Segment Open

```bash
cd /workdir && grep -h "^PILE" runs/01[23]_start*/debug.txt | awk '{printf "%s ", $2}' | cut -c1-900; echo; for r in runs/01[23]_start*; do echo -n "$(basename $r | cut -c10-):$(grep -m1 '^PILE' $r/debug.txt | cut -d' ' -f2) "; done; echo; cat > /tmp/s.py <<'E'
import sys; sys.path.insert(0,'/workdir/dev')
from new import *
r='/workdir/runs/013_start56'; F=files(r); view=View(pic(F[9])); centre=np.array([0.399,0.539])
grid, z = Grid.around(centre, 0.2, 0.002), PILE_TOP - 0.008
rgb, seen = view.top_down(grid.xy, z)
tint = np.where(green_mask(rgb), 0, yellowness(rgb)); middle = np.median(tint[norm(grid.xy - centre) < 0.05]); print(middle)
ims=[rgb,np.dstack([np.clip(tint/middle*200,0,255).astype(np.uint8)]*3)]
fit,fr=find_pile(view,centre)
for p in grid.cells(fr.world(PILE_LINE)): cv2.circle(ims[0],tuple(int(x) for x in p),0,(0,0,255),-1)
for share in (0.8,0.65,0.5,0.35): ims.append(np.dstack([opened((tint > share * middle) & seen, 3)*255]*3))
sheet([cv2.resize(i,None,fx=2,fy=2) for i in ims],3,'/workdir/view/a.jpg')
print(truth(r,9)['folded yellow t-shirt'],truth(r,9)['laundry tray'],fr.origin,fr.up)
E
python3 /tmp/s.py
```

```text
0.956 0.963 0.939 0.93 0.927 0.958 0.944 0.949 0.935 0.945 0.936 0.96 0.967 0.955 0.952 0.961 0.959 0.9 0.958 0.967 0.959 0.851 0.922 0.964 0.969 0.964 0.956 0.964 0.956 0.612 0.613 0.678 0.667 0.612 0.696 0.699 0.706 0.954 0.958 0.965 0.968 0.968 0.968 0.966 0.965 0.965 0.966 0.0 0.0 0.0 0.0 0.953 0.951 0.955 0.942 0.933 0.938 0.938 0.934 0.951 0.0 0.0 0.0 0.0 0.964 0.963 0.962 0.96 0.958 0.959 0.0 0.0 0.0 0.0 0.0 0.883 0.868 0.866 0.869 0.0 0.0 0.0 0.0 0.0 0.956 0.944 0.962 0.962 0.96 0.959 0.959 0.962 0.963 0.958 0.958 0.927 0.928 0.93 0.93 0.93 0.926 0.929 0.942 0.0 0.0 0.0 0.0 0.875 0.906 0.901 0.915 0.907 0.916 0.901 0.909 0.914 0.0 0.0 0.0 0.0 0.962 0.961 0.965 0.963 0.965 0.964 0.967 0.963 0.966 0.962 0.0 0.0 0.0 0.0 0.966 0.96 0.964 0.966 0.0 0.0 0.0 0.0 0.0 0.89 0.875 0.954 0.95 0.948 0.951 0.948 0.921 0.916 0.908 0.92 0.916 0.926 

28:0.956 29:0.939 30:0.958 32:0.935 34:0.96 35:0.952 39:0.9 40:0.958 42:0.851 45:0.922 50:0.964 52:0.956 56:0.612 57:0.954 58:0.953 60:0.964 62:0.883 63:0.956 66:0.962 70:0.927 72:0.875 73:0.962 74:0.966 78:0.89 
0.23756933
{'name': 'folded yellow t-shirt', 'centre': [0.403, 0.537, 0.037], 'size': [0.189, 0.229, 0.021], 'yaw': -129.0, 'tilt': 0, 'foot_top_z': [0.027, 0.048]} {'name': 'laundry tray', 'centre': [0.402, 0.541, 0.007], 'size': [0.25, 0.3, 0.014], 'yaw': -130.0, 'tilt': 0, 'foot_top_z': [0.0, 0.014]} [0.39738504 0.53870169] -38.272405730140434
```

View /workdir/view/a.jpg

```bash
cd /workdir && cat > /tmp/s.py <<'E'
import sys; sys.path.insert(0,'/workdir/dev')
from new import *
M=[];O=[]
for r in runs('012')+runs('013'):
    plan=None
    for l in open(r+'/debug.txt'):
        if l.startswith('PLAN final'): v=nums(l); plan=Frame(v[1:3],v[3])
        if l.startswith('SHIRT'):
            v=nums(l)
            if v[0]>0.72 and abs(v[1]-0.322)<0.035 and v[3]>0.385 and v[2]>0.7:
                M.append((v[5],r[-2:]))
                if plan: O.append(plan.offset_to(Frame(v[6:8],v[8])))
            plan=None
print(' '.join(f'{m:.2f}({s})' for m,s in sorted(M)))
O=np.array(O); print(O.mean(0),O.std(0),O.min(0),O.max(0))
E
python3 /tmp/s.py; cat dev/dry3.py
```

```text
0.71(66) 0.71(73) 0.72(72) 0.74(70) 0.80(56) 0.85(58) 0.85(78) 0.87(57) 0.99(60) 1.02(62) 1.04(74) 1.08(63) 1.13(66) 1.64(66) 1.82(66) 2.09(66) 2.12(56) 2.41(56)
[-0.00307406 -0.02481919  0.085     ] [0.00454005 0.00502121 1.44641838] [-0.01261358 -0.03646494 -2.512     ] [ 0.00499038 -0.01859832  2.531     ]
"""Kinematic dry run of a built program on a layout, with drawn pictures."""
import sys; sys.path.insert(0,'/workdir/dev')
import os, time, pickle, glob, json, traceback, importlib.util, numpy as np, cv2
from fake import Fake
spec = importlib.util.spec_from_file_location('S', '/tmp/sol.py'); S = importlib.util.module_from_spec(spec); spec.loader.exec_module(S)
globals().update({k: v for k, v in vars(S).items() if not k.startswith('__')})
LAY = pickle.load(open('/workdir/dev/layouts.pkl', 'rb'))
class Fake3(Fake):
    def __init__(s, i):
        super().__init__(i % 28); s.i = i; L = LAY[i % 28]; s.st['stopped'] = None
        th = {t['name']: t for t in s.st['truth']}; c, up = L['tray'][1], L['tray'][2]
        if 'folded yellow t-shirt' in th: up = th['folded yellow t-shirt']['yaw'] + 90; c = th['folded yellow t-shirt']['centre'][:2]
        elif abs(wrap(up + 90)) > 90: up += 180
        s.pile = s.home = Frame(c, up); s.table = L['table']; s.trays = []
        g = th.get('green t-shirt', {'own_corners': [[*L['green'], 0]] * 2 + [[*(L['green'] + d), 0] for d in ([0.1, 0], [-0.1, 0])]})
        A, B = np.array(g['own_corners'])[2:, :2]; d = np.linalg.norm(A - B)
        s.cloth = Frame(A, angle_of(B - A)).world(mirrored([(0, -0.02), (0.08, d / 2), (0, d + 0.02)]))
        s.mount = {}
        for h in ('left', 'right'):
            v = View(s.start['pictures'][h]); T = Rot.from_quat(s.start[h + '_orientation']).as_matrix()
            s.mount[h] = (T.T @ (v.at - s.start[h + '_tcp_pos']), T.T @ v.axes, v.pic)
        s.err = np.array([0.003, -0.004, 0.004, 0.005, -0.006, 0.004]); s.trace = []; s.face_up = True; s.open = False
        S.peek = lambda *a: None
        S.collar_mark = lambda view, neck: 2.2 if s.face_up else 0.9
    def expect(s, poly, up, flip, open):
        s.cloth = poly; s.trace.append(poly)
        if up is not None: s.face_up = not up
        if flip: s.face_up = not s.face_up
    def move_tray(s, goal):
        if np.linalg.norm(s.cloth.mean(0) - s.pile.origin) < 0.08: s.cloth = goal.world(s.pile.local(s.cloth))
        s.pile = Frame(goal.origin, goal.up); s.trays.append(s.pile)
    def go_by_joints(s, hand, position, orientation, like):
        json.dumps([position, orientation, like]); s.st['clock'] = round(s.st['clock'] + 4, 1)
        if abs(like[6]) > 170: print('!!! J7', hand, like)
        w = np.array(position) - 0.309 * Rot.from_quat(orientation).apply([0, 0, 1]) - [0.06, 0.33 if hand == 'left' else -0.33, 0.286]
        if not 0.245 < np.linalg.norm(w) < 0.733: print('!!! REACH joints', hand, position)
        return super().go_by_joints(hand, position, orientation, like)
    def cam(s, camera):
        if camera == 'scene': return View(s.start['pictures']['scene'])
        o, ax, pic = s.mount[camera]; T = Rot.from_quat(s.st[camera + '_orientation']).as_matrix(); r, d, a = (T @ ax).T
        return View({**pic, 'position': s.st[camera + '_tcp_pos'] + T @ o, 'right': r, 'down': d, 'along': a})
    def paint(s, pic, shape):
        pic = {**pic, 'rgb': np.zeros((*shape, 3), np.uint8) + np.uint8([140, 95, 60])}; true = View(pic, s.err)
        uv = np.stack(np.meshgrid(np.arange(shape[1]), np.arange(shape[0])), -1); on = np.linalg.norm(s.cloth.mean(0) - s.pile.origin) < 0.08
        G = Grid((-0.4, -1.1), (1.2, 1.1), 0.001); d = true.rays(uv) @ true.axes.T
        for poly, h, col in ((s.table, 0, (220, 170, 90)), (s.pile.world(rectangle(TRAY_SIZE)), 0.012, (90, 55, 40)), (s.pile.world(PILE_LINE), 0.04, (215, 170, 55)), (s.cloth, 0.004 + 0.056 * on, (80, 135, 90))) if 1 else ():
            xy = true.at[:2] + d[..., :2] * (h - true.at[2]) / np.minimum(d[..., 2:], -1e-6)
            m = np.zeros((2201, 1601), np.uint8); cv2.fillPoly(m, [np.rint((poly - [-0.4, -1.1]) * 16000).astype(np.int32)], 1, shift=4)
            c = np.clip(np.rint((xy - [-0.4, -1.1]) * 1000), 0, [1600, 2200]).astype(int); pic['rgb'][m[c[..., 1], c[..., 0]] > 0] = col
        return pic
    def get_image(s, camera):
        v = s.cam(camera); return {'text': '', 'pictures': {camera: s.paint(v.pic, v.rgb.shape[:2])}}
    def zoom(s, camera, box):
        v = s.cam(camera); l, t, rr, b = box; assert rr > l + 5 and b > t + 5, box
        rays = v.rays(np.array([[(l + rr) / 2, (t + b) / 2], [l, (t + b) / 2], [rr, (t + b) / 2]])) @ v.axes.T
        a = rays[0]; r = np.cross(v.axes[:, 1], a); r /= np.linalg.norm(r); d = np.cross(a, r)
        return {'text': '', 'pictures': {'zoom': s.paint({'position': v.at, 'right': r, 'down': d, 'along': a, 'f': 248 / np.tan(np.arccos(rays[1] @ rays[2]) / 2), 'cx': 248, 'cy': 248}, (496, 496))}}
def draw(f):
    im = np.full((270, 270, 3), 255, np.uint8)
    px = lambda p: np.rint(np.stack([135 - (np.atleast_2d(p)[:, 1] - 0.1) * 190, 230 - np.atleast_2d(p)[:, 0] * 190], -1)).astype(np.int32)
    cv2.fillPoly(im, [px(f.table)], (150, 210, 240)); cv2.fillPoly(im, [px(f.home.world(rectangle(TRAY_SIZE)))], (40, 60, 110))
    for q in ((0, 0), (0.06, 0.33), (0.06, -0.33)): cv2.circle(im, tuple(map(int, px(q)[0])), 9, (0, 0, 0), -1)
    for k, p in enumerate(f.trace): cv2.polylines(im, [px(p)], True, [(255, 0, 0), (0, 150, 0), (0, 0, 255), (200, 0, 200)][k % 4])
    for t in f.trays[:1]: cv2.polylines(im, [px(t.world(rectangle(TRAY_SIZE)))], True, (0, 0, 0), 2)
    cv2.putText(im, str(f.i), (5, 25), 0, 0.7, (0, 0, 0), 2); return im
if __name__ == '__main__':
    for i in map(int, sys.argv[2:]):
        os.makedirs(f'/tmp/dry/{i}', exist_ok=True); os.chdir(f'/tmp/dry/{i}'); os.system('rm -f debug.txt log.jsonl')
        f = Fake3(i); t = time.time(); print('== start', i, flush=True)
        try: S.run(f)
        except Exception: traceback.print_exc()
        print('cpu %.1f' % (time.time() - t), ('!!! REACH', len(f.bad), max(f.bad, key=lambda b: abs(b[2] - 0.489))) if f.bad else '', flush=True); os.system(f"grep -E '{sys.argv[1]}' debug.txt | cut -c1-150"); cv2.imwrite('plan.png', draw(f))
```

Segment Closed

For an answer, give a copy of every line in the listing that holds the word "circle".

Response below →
for p in grid.cells(fr.world(PILE_LINE)): cv2.circle(ims[0],tuple(int(x) for x in p),0,(0,0,255),-1)
    for q in ((0, 0), (0.06, 0.33), (0.06, -0.33)): cv2.circle(im, tuple(map(int, px(q)[0])), 9, (0, 0, 0), -1)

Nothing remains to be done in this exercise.